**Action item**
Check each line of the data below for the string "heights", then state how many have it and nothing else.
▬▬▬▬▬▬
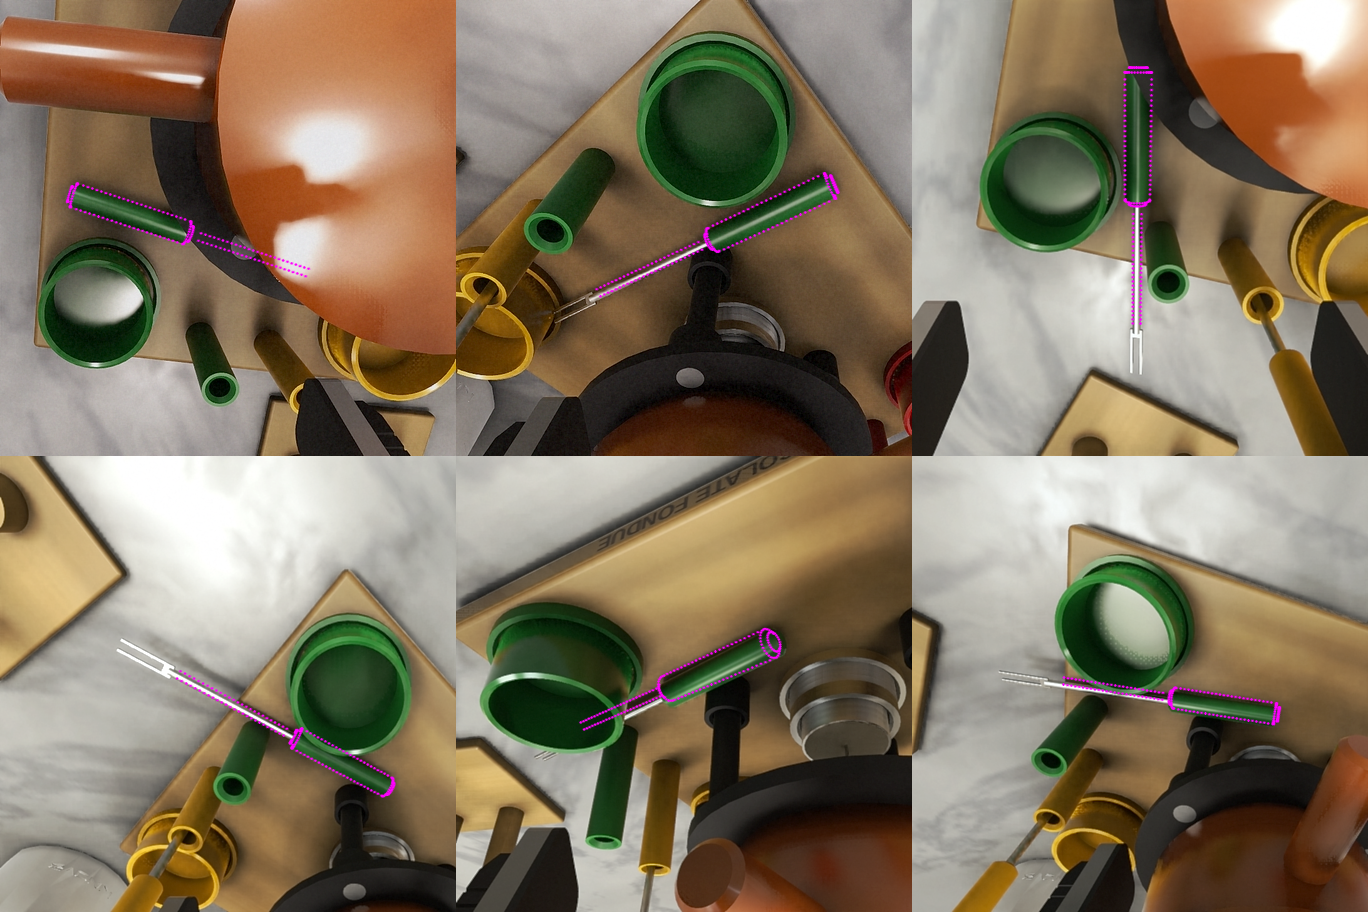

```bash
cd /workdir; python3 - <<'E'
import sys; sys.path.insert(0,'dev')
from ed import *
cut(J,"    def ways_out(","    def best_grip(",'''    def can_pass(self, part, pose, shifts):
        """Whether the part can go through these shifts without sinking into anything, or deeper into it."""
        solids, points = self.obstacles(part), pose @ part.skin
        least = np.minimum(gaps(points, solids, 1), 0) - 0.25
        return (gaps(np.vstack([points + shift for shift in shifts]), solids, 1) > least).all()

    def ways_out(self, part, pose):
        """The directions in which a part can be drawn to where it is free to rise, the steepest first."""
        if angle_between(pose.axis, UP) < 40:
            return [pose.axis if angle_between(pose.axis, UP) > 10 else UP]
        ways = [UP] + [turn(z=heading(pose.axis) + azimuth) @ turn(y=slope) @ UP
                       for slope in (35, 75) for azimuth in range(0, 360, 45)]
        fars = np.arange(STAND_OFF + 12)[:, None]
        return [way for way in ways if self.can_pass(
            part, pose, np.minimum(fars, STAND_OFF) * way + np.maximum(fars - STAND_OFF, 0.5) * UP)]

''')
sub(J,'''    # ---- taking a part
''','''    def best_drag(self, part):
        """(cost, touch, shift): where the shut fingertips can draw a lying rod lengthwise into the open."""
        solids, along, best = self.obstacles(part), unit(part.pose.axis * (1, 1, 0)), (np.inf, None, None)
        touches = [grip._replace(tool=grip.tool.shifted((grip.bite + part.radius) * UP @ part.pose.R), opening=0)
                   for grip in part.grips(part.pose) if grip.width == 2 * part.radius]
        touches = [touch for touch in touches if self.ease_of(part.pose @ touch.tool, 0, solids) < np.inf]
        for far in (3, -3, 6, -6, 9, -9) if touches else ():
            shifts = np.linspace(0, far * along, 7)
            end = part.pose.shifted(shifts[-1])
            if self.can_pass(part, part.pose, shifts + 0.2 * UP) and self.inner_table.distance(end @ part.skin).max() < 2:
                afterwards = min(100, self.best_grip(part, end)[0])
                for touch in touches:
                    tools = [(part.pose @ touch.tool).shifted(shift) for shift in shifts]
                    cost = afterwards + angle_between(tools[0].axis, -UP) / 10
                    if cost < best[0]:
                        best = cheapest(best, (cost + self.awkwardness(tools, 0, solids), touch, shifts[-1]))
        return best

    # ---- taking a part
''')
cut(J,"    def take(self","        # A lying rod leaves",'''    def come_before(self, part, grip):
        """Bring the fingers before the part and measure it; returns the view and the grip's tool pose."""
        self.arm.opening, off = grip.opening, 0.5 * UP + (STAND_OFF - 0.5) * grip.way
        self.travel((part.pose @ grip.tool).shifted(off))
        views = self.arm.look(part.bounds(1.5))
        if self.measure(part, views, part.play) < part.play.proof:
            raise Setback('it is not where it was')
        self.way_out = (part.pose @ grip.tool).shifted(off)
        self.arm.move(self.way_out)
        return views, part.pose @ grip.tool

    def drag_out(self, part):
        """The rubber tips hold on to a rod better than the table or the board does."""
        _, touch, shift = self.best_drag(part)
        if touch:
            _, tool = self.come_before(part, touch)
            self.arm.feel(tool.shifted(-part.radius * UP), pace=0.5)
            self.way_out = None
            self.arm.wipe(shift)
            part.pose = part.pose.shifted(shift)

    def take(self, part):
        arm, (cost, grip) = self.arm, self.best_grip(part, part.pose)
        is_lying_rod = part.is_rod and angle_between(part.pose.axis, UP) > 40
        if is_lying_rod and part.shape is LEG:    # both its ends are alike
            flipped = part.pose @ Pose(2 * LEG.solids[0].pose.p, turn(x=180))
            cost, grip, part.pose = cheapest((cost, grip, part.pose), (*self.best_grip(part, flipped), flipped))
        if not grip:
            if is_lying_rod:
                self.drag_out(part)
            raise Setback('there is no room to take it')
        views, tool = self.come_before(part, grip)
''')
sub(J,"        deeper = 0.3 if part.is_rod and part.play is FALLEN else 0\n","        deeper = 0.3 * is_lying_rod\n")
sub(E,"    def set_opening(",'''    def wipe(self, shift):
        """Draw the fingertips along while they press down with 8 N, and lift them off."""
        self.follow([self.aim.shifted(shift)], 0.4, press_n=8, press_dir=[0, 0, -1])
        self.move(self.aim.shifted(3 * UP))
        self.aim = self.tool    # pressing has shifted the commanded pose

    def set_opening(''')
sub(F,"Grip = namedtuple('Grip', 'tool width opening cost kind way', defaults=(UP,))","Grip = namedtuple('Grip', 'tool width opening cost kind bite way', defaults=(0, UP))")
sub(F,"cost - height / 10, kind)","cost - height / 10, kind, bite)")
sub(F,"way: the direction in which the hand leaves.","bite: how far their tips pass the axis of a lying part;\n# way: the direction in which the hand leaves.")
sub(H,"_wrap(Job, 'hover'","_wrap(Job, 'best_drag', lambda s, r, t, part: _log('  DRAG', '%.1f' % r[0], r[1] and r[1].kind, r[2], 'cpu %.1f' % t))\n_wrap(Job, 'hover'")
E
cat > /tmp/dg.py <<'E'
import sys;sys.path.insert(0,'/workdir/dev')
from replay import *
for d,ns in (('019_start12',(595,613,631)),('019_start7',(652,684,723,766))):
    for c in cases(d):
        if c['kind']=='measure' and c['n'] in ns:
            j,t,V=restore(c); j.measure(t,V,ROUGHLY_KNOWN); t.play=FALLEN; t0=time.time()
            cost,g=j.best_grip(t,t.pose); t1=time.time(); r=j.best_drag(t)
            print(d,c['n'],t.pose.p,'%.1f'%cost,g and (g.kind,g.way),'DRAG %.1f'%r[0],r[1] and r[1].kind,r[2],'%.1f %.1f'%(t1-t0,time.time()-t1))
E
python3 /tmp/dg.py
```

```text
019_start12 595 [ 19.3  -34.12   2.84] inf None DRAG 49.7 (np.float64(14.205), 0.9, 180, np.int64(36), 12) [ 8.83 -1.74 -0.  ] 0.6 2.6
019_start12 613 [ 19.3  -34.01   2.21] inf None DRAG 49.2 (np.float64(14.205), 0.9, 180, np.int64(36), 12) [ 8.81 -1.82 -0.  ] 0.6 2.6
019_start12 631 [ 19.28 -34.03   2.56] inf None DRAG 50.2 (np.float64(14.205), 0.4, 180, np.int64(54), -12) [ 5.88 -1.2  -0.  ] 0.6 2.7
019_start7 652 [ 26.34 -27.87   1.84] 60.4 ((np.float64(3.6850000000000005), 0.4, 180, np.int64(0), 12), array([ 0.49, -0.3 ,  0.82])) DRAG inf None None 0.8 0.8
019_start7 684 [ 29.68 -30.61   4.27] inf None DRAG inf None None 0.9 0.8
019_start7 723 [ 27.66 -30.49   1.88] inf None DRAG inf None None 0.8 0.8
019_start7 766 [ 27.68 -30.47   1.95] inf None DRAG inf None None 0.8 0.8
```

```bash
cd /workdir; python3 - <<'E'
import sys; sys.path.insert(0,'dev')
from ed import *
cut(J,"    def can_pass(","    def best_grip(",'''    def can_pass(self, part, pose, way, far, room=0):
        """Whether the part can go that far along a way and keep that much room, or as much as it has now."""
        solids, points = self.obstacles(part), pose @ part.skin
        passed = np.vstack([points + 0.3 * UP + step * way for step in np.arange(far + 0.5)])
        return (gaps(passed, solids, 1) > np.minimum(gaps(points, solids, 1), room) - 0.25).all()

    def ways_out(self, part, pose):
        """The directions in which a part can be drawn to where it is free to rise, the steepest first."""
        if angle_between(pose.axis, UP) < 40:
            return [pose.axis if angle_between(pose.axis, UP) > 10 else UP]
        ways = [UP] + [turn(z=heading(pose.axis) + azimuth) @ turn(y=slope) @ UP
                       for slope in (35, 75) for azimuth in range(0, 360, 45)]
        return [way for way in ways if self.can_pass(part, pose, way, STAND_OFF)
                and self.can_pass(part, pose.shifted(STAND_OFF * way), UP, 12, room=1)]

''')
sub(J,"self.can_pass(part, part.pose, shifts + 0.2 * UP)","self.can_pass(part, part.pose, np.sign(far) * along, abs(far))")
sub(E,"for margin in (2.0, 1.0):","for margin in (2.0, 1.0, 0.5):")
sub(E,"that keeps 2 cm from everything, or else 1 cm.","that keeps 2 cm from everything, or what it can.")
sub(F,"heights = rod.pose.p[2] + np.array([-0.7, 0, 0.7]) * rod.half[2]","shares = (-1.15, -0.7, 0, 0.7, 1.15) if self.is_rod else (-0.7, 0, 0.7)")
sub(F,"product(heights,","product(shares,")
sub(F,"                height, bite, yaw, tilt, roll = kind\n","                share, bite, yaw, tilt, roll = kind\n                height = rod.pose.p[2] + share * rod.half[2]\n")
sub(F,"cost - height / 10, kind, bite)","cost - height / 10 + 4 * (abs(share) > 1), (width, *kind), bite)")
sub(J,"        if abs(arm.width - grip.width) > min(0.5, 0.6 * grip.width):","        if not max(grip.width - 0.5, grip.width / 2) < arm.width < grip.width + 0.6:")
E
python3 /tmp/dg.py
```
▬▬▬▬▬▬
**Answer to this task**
2